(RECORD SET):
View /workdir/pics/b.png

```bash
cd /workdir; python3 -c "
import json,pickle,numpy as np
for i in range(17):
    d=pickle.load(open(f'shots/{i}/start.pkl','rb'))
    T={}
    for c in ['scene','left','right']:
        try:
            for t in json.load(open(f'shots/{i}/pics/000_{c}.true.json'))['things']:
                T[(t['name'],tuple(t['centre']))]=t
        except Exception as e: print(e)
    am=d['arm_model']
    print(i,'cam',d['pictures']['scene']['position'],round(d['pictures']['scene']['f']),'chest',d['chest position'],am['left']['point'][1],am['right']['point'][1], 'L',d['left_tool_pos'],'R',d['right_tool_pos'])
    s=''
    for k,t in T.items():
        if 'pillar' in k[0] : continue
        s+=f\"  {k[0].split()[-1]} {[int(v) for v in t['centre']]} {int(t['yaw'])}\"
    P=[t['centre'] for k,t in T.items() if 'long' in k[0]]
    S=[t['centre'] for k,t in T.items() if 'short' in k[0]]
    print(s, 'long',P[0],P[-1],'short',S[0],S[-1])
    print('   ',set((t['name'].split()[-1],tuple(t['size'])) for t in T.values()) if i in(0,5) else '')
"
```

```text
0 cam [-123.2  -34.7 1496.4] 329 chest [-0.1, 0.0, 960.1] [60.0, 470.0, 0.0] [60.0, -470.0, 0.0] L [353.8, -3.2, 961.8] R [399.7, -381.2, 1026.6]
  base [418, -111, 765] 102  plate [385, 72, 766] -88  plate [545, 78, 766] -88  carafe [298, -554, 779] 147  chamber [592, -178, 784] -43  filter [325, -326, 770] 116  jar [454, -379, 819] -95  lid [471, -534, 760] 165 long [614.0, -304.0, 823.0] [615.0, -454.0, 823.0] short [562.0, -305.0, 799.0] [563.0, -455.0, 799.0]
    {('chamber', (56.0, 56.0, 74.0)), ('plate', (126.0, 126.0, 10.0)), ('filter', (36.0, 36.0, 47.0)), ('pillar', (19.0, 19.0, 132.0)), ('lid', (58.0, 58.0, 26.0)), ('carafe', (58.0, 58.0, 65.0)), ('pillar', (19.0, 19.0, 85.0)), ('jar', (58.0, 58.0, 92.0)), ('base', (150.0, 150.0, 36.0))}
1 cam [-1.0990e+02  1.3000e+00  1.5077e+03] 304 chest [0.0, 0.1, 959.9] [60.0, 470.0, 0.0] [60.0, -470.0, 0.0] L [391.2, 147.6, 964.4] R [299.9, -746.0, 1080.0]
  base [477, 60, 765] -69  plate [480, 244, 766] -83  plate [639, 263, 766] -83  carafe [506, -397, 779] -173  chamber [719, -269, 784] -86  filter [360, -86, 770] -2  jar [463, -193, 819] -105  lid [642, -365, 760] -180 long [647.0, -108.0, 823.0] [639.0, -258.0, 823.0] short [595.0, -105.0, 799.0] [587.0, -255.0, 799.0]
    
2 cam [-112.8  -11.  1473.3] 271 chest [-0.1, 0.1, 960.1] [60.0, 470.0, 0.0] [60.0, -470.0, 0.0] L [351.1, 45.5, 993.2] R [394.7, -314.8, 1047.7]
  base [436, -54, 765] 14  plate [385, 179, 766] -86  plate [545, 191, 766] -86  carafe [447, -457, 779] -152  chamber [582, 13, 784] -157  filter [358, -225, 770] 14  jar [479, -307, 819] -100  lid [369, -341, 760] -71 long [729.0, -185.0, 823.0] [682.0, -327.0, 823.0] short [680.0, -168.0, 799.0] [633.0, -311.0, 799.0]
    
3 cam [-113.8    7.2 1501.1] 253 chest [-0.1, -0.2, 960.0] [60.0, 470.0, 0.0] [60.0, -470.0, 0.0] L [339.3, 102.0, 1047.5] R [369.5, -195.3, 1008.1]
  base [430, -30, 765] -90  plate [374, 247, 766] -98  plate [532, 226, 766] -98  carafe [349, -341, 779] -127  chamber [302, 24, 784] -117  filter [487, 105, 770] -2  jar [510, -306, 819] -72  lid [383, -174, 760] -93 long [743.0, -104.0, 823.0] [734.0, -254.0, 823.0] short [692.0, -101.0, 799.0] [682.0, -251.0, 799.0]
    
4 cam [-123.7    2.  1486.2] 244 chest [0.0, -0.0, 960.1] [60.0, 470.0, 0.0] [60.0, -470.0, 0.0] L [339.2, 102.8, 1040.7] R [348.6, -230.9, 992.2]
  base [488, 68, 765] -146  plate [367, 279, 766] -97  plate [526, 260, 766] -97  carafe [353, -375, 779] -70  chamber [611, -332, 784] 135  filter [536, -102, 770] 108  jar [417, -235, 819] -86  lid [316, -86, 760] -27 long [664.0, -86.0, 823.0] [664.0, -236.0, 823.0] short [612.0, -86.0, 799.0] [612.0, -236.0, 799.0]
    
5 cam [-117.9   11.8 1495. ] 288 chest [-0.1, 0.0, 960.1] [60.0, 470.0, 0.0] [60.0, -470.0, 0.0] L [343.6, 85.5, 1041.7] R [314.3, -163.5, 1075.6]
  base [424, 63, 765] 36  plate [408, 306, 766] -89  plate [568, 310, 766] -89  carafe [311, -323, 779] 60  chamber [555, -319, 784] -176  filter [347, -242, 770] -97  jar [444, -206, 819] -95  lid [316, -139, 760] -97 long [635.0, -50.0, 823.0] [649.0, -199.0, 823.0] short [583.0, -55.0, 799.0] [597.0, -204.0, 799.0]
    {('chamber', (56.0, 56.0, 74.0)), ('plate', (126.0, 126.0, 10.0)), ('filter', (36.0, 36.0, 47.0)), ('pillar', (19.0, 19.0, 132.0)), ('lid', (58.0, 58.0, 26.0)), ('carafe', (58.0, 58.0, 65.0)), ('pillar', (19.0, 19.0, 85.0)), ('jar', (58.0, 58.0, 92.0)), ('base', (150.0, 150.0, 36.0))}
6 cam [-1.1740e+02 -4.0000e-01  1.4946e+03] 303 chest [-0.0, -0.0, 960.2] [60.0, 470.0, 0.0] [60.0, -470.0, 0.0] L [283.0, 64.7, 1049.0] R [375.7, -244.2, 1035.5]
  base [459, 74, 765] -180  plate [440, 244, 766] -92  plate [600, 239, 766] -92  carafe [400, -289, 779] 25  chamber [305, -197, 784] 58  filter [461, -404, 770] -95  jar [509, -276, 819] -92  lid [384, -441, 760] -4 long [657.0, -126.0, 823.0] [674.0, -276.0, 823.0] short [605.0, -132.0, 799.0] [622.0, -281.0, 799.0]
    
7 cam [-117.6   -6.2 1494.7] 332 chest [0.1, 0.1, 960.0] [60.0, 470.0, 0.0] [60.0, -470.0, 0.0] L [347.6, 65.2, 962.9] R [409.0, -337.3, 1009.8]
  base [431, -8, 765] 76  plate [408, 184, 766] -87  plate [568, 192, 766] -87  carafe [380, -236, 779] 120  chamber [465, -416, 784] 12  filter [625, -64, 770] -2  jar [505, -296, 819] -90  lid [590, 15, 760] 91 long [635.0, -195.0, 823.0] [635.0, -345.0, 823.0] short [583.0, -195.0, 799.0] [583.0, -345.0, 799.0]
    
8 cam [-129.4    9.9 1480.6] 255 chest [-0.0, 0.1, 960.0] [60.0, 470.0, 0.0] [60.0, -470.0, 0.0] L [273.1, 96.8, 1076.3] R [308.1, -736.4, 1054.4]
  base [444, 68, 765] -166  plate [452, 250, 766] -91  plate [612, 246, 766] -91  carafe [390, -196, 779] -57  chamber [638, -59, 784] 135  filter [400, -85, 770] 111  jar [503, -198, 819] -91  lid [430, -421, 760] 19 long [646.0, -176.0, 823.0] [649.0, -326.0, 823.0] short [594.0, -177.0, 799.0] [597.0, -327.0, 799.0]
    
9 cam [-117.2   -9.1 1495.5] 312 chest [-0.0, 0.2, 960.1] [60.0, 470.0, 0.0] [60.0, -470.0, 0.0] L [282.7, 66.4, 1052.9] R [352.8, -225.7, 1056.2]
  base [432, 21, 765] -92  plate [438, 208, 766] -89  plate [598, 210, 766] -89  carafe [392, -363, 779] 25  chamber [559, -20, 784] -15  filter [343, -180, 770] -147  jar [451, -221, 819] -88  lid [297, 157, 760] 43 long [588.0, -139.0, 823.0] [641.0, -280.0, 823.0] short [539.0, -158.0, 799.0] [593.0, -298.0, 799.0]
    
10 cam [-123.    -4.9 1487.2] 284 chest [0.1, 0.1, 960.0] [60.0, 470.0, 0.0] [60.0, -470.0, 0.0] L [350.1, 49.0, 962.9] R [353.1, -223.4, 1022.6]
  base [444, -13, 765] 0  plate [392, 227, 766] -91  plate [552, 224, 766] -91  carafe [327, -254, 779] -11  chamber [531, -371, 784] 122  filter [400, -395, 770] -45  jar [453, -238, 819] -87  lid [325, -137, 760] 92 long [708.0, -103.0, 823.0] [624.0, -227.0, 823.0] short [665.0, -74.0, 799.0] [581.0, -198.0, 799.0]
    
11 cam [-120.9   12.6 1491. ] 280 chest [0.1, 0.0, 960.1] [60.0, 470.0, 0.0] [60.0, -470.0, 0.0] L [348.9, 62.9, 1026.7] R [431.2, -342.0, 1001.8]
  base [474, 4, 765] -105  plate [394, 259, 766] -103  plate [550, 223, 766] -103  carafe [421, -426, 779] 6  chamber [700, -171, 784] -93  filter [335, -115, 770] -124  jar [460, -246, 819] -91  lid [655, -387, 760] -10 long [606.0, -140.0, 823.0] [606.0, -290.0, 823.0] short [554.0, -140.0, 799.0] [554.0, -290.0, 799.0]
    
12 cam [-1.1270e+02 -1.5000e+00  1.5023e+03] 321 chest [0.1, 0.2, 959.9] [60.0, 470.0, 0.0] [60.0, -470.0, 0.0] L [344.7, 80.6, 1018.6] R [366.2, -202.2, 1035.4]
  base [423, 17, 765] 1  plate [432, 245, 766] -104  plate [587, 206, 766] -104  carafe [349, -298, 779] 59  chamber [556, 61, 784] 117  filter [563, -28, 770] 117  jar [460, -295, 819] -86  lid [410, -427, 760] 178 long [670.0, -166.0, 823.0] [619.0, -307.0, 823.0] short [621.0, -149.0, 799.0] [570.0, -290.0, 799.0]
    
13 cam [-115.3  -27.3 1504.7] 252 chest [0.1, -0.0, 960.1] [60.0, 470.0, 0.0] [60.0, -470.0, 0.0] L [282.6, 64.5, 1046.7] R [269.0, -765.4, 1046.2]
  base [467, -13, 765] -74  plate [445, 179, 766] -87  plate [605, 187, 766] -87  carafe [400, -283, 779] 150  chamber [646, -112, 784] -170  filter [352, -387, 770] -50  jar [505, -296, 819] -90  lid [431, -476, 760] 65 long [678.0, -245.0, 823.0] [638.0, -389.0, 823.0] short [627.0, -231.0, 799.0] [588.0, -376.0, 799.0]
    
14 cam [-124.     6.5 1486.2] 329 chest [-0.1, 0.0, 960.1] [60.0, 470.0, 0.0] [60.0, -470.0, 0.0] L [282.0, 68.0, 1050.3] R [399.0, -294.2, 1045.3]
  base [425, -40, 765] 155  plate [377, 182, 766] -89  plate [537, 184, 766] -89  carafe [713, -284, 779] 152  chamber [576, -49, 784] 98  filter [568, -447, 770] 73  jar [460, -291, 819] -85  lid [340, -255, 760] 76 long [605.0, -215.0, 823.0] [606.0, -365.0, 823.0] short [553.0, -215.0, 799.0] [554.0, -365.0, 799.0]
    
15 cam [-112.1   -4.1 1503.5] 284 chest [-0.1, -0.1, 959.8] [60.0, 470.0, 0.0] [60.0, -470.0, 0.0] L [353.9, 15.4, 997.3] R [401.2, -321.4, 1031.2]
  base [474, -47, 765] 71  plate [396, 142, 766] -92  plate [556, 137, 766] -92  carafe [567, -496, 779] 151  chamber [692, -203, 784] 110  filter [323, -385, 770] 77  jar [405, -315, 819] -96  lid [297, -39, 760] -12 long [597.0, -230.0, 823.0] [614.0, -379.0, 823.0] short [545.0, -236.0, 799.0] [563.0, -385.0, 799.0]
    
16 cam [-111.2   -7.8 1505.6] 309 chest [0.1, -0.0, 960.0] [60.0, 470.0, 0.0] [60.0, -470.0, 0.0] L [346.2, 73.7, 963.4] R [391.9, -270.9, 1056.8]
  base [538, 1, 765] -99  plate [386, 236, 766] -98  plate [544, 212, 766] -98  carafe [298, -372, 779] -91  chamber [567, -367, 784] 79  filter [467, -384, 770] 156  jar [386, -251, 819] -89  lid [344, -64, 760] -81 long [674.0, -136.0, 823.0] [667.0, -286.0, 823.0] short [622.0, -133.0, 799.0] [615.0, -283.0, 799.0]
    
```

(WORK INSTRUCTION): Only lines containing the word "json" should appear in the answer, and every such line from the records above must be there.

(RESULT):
import json,pickle,numpy as np
            for t in json.load(open(f'shots/{i}/pics/000_{c}.true.json'))['things']:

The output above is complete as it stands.